Monsieur le secrétaire d’État, pouvez-vous nous garantir qu’en tout état de cause tous ces grands traités dont nous parlons seront qualifiés de « mixtes », justifiant de ce fait une ratification par les États membres ?

L’ampleur et la diversité des sujets abordés aujourd’hui par les uns et les autres le montrent bien, derrière la question du libre-échange commercial demeure celle du juste échange, loin d’être réglée, elle. Comme l’ont dit M. Guerriau, Mme Khiari et d’autres collègues, le juste échange, c’est celui qui, respectueux des normes mais aussi des ambitions, sait faire vivre l’humain avant l’argent !

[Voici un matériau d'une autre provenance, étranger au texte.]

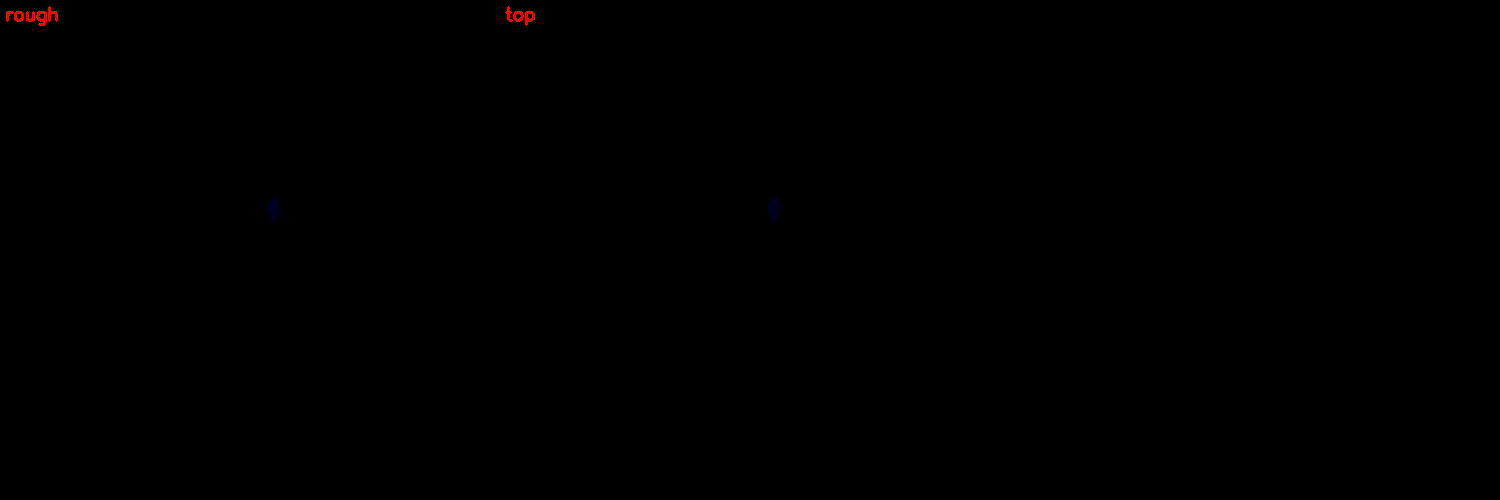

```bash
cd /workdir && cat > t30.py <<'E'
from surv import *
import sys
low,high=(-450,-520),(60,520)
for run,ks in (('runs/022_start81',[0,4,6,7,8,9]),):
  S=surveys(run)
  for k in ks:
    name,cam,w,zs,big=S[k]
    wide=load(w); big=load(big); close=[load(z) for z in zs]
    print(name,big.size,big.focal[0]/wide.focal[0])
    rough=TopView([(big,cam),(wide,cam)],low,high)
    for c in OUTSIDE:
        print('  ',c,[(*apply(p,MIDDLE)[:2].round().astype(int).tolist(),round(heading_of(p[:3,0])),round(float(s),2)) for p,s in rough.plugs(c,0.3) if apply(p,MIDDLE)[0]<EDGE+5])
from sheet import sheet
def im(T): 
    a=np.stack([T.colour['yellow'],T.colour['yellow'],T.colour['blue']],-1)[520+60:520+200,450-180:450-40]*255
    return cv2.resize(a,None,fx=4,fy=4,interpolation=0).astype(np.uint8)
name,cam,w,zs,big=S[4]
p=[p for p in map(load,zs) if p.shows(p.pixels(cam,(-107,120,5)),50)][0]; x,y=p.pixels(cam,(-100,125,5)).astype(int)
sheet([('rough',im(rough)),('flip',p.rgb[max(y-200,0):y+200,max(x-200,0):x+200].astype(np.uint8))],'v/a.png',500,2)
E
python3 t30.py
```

Applaudissements sur les travées du groupe socialiste, du groupe CRC et du groupe écologiste . – Mme Françoise Laborde et M. Joël Guerriau applaudissent également.

Debut de section - Permalien
Jean-Marie Le Guen, secrétaire d'État

M. Jean-Marie Le Guen, secrétaire d'État. Madame Lienemann, un tel programme ne peut que vous rallier la quasi-unanimité du Sénat et, sans doute, de l’Assemblée nationale. Voilà qui est, à mon sens, de très bon augure pour bien cadrer les discussions techniques que nous consacrerons à ce sujet !

Sourires.

Debut de section - Permalien
Jean-Marie Le Guen, secrétaire d'État

Vous le savez, je suis moi-même un militant politique, j’ai exercé des fonctions parlementaires et j’ai donc une certaine expérience. Des remarques similaires aux vôtres avaient été formulées en d’autres temps, non pas à propos de traités transatlantiques, mais tout simplement au sujet de la construction européenne.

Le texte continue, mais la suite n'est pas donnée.